According to our friends at the Centres For Disease Control and Prevention, nearly 13% of the population have been diagnosed with Sinusitis. Of course this only represents the small percentage of the population that bothers to go visit a doctor. The rest choose to either for it to pass on its own or, as may unfortunate souls are forced, live with it day in and day out for their entire lives. The reality is that Sinusitis is only one of the many nasal afflictions millions of people around the world are tormented with. If you're one of the extreme cases, like it or not, you've been stigmatized.

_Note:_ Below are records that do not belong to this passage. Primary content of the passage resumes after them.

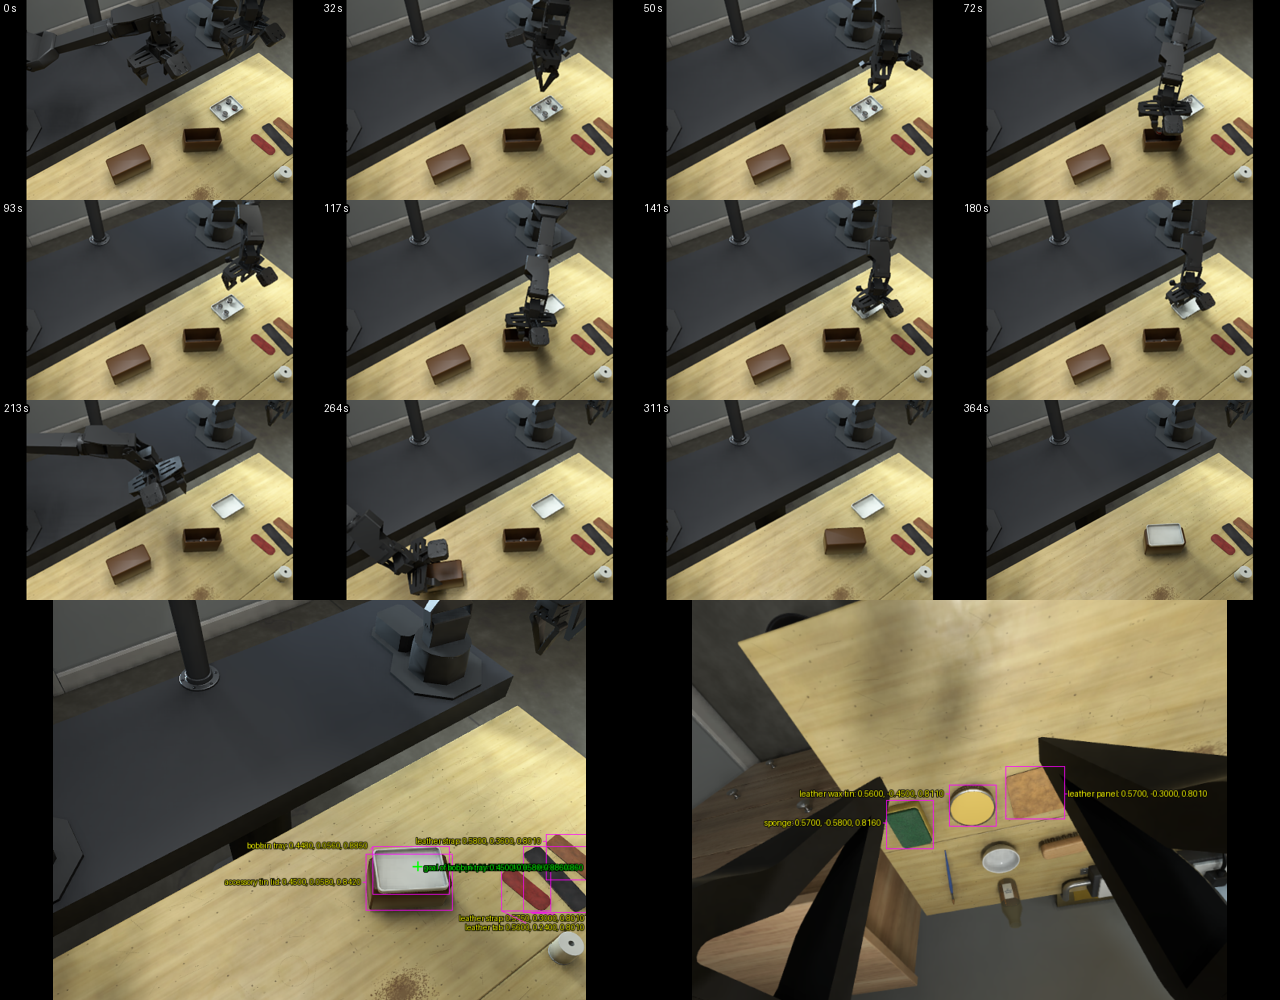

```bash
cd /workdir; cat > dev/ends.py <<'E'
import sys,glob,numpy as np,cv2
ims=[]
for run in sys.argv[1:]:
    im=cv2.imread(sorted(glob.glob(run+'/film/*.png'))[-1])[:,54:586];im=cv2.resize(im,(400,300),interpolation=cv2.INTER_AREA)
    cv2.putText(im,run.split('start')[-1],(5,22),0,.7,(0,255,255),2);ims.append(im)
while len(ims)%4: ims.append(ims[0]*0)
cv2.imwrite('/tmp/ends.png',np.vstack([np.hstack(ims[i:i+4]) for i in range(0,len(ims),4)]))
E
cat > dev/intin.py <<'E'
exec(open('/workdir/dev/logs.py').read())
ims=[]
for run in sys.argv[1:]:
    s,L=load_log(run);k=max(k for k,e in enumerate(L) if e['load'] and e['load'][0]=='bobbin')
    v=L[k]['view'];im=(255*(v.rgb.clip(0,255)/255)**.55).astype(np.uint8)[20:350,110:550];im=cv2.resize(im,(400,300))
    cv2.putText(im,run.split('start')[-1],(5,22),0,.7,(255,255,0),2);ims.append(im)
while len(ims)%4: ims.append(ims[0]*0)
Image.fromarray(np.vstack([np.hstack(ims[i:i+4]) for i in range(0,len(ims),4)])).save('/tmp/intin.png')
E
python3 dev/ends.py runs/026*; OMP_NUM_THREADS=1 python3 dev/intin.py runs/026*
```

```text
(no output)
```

Add in a mild (or extreme) case of Asthma, often associated with the Ige reactions of a sinus sufferer, and you've got yourself a sneezing, coughing, spitting, clogged up mess of a human being.
The Clinical Diagnosis
There are actually numerous officially recognized medical conditions for the various sinus ailments currently tormenting hundreds of millions around the world today. The medical Mafia will very quickly try to officially diagnose you with one of the following conditions and dispense the appropriate prescription-only medication that will provide you with temporary relief and keep you coming back for more.
- Sinusitis (Acute, Chronic, Subaccute)
- Rhinitis (Infectious, Nonallergic, Allergic, Medicamentosa, Atrophic, Sicca, Polypous)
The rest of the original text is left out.